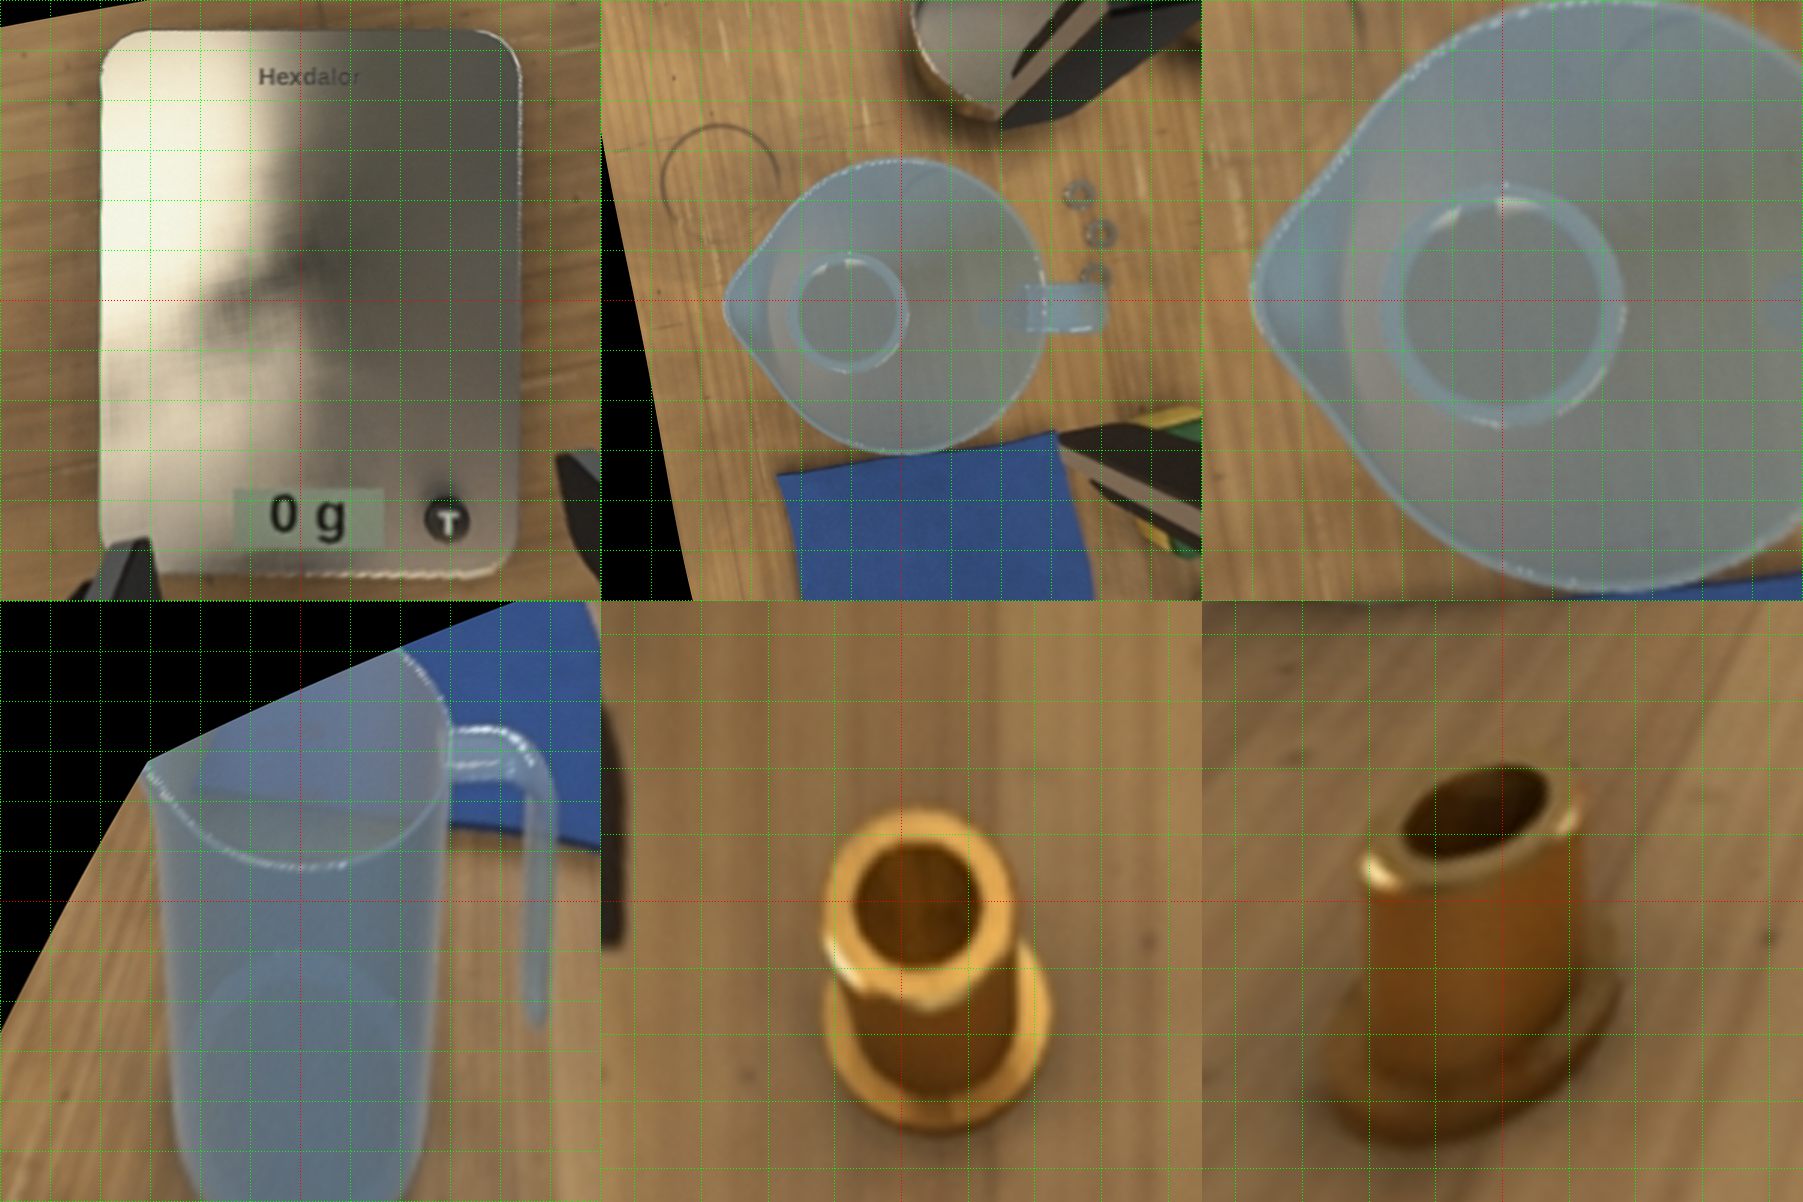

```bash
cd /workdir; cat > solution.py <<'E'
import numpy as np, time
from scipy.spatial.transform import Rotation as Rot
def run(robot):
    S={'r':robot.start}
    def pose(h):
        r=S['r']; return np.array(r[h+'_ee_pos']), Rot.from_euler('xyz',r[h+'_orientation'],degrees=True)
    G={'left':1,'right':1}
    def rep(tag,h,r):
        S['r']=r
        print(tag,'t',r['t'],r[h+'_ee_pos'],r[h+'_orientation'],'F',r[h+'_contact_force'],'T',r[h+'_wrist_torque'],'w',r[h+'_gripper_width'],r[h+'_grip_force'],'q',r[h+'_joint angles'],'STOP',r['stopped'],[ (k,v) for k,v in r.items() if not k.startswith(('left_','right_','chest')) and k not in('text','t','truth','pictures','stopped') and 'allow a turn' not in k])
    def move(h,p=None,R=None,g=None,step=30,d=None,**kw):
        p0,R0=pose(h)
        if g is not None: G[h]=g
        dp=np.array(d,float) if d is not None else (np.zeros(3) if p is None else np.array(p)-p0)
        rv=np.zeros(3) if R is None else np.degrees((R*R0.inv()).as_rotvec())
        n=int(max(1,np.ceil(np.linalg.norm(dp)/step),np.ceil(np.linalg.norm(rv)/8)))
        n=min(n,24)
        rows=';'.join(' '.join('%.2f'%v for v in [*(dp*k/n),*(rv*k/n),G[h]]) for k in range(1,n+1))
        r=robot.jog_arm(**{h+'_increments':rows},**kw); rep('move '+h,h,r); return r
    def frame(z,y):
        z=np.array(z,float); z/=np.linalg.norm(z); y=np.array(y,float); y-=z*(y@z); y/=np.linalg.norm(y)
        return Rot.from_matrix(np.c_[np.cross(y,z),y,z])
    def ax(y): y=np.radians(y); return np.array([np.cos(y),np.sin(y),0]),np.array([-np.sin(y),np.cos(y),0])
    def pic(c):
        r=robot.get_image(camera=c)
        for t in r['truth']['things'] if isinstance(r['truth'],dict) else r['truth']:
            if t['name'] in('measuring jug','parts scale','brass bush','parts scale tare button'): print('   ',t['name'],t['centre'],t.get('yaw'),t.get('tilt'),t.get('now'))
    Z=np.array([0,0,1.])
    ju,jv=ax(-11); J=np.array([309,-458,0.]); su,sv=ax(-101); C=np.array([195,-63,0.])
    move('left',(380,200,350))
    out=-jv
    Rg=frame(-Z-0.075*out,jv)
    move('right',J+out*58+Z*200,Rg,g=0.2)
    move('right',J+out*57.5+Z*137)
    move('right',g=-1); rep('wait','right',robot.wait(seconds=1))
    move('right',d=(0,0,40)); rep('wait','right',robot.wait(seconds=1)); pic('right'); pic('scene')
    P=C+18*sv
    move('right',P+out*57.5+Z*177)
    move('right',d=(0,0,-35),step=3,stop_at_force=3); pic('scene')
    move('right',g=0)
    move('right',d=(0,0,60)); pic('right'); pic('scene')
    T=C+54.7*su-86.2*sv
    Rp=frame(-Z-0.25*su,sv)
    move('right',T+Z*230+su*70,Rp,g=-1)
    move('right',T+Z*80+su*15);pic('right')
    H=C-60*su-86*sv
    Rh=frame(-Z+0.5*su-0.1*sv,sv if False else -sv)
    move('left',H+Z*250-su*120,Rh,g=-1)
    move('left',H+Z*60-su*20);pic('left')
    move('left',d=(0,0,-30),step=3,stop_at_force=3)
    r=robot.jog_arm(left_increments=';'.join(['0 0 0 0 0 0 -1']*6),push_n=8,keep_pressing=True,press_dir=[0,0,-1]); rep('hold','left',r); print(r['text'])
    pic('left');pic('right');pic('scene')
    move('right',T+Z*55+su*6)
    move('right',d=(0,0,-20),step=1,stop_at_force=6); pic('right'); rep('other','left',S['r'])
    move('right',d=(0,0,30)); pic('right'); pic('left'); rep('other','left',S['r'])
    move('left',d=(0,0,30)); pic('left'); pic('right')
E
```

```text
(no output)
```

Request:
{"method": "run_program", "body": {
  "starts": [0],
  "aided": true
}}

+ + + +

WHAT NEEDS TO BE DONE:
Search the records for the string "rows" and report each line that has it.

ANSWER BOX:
        rows=';'.join(' '.join('%.2f'%v for v in [*(dp*k/n),*(rv*k/n),G[h]]) for k in range(1,n+1))
        r=robot.jog_arm(**{h+'_increments':rows},**kw); rep('move '+h,h,r); return r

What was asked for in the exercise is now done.